Black Hole Radiation with Modified Dispersion Relation in Tunneling Paradigm: Static Frame

Abstract: Due to the exponential high gravitational red shift near the event horizon of a black hole, it might appears that the Hawking radiation would be highly sensitive to some unknown high energy physics. To study possible deviations from the Hawking's prediction, the dispersive field theory models have been proposed, following the Unruh's hydrodynamic analogue of a black hole radiation. In the dispersive field theory models, the dispersion relations of matter fields are modified at high energies, which leads to modifications of equations of motion. In this paper, we use the Hamilton-Jacobi method to investigate the dispersive field theory models. The preferred frame is the static frame of the black hole. The dispersion relation adopted agrees with the relativistic one at low energies but is modified near the Planck mass $m_{p}$. We calculate the corrections to the Hawking temperature for massive and charged particles to $\mathcal{O}\left(m_{p}^{-2}\right) $ and massless and neutral particles to all orders.
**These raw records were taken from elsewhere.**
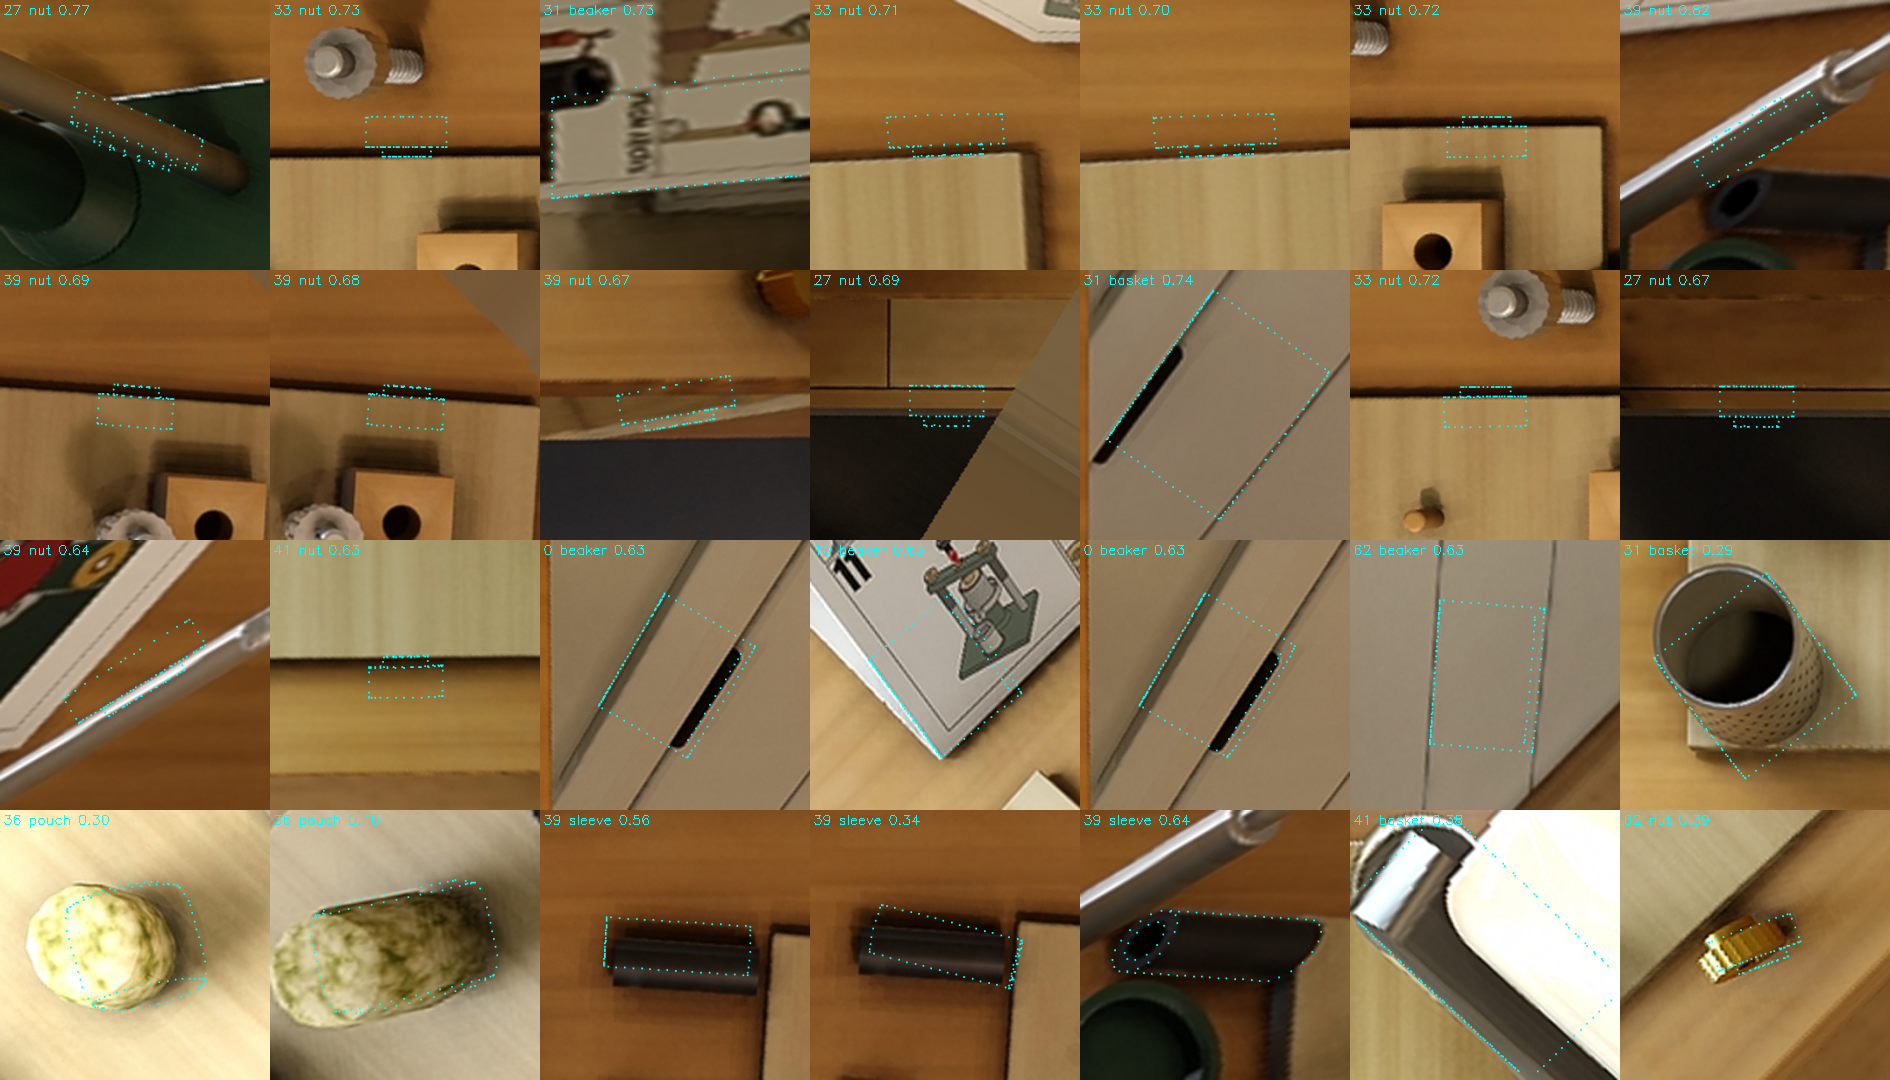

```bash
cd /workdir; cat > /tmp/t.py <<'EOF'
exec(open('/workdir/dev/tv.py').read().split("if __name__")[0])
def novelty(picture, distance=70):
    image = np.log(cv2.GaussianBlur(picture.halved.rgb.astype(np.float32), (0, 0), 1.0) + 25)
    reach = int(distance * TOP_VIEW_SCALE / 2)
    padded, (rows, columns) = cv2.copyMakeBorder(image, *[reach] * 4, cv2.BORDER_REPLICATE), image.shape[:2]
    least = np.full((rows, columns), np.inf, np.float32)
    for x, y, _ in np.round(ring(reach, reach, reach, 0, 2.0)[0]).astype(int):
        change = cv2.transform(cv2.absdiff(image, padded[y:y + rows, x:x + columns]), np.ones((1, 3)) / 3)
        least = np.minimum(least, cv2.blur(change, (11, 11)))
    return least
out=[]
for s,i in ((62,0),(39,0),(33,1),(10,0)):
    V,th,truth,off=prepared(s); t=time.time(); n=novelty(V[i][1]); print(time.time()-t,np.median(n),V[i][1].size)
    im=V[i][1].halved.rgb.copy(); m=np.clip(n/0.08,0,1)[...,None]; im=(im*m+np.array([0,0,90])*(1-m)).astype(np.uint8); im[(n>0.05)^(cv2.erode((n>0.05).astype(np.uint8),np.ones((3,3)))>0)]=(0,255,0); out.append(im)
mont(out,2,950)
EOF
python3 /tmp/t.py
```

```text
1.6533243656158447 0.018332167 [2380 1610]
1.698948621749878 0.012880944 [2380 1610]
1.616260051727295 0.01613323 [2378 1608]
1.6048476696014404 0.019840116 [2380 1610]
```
Our results suggest that the thermal spectrum of radiations near horizon is robust, e.g. corrections to the Hawking temperature are suppressed by $m_{p}$. After the spectrum of radiations near the horizon is obtained, we use the brick wall model to compute the thermal entropy of a massless scalar field near the horizon of a 4D spherically symmetric black hole. We find that the leading term of the entropy depends on how the dispersion relations of matter fields are modified, while the subleading logarithmic term does not. Finally, the luminosities of black holes are computed by using the geometric optics approximation.